The results were clear. The tumours in the petri dish were now out of options – starved of energy, they shrank to just one fifth of their original size. However, it’s one thing to show this in a petri dish, but would it work in animals?
Ketones – fast and furious tumour fuel
Encouraged, the researchers replicated these experiments on mice with lung cancer. To switch the mice into ketosis, the researchers fed them a low-carbohydrate (Dr Atkins-style) diet. When the mice started breaking down their fat supplies into ketones, the tumours experienced turbocharged growth- like Vin Diesel at the wheel of his Charger. By adding the ketone-blocker, AZD3965, the team hit the brakes on further tumour development. No matter how big an engine you have, it can’t run without fuel.
As with the cell experiments, Tam and colleagues saw a dramatic difference in tumour growth. Ketone-producing mice given AZD3965 had tumours thirteen times smaller than keto-mice without AZD3965, or the glucose-fed controls. When the group knocked out the genes for MCT-1 and CD147, the gene-edited animals showed very little tumour development at all. These findings are certainly intriguing- could they point to a new direction using ketones in lung cancer treatments? Will this approach translate to humans?
What lies ahead?
The scientists caution that, as with all animal studies, it will be some years before we see them used in the clinic. There is still, they say, a lot of work to be done. For example, would researchers observe off-target side effects once they blocked MCT-1 and CD147? After all, these molecules have other transport roles in healthy human cells. The safety and efficacy of the drug in humans are currently being tested in clinical trials. One concern is that AZD3965 can cross the blood-brain barrier; researchers will need to ensure that it does not affect normal brain function.

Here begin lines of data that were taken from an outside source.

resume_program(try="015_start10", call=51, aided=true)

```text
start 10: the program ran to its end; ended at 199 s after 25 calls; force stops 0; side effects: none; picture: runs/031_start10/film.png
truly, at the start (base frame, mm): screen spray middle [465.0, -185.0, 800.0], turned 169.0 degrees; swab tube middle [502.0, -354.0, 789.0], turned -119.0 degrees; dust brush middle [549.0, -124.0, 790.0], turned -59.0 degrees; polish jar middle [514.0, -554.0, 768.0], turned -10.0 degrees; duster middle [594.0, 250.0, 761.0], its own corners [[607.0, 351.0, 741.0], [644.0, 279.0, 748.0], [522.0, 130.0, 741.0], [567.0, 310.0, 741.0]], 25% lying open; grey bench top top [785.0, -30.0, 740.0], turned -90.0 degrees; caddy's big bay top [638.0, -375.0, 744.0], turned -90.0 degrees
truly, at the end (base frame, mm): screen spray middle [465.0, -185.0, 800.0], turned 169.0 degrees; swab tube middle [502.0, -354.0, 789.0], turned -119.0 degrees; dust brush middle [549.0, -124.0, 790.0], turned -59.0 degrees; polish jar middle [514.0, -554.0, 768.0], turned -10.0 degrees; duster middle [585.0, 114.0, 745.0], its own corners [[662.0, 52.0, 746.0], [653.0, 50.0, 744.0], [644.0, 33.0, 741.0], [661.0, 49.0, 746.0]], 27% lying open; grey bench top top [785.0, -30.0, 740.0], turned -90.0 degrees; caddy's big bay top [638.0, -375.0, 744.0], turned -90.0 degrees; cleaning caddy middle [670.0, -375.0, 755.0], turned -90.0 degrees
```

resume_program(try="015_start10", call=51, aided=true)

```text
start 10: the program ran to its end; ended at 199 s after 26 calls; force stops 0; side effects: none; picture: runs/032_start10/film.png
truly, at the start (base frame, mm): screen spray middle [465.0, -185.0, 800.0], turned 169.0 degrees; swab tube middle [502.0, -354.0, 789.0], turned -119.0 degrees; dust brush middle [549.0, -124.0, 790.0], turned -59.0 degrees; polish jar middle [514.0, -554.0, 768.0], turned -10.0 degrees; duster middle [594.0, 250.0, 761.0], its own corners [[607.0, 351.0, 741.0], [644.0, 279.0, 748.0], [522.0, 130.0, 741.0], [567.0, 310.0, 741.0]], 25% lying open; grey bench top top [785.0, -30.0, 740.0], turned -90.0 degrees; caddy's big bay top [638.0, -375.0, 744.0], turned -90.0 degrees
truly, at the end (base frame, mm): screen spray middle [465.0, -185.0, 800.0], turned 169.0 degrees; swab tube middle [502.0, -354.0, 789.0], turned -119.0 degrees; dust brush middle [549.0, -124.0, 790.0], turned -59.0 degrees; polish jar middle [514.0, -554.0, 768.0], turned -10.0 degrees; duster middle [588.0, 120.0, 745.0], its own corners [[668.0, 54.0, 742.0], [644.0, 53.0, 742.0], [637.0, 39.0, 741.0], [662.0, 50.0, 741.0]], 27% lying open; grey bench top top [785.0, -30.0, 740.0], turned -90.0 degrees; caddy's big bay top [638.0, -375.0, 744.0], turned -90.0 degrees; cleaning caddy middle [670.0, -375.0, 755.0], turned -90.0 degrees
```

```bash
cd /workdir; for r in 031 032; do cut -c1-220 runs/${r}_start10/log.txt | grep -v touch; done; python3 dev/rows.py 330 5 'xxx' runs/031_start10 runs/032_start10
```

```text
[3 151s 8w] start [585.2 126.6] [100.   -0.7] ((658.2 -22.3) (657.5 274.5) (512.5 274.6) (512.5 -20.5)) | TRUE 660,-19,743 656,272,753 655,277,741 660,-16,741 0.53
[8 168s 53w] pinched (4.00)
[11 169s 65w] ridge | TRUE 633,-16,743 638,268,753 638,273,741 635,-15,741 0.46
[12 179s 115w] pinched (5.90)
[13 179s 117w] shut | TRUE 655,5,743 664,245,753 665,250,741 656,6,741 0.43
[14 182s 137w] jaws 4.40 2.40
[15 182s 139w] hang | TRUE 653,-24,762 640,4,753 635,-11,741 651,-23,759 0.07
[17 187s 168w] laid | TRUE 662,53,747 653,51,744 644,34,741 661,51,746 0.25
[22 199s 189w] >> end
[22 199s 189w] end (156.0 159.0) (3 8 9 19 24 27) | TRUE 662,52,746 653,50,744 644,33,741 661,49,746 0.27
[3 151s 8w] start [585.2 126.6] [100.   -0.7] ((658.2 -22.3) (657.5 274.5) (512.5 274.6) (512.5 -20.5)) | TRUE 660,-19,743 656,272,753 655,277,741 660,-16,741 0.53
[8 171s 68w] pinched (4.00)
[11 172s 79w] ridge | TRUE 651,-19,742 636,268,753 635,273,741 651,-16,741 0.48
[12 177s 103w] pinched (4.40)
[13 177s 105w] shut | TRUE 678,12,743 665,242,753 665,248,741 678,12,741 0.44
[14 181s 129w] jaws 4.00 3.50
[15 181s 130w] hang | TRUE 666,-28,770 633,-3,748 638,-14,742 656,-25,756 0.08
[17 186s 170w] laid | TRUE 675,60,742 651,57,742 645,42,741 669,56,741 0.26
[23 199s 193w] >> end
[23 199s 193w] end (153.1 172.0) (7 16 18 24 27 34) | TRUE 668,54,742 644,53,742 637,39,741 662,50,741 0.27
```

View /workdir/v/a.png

A new biomarker for ketones detects lung cancer
In addition, the research provided some clinical evidence with an immediate practical benefit. The team noted that mice with higher levels of the CD147 protein in their blood experienced faster tumor growth.
This suggests that a simple CD147 blood test could one day help doctors detect more aggressive lung cancers early and begin treatment sooner – giving patients the best chance of recovery.
Don’t try it with diet – the Steve Jobs experience
Dietary approaches alone cannot control complex diseases such as cancer. In 2003, doctors diagnosed Apple founder Steve Jobs with a rare form of pancreatic cancer. Initially, he delayed having surgery and followed a fruitarian diet in a mistaken attempt to bring his cancer into remission.
By 2004, the tumour had grown, and he elected to have surgery. Tragically, the cancer had spread to his liver, and he passed away in 2011 at the age of 56.
Diet can clearly help or hinder the progression of the disease; it all depends on the type of fuel the cancer can live off. For example, the ketogenic diet has been associated with slower tumour growth in pancreas, prostate, colon, and brain cancers but boosted the growth of breast and skin cancer. Now we can add lung cancer to that list.
The way forward
Professor Tam’s research shows that eventually dietary manipulation might serve as a useful adjunct to enhance existing cancer therapies. The team’s results show a dramatic reduction in lung tumour growth – one can only imagine what adding an established anti-cancer therapy to this approach would do.
Research, as they say, is ongoing.
Reference
Wu Z, et al. Induction of a metabolic switch from glucose to ketone metabolism programs ketogenic diet–induced therapeutic vulnerability in lung cancer. Cell Metab. 2025;37(11):2233-2249.e9.